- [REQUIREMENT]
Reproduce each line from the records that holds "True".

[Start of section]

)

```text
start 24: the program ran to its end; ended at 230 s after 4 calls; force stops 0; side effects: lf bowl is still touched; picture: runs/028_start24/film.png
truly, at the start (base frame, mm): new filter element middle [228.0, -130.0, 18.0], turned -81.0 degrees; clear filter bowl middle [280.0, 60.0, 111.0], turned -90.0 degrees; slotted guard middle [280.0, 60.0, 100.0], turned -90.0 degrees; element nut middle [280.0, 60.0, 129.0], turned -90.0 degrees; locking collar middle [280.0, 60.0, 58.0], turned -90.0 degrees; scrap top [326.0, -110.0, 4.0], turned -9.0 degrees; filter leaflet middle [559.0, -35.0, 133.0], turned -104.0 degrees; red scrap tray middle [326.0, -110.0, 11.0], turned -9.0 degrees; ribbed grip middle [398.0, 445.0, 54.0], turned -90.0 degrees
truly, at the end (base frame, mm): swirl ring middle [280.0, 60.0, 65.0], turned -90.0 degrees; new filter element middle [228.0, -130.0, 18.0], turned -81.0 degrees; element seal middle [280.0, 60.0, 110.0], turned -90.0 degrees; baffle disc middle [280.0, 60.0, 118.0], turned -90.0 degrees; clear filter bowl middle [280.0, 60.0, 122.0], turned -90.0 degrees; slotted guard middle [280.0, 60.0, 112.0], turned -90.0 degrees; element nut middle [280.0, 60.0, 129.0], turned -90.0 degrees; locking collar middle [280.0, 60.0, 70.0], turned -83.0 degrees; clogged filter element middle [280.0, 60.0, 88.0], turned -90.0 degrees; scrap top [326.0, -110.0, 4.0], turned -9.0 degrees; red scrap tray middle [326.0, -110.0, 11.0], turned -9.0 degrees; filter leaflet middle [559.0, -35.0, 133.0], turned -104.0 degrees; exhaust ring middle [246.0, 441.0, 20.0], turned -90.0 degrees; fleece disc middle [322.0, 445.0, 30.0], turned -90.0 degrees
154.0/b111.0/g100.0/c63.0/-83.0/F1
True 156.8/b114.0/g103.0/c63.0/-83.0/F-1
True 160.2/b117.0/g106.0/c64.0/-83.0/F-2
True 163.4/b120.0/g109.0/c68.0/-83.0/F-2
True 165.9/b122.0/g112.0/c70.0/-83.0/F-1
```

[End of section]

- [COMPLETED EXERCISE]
True 156.8/b114.0/g103.0/c63.0/-83.0/F-1
True 160.2/b117.0/g106.0/c64.0/-83.0/F-2
True 163.4/b120.0/g109.0/c68.0/-83.0/F-2
True 165.9/b122.0/g112.0/c70.0/-83.0/F-1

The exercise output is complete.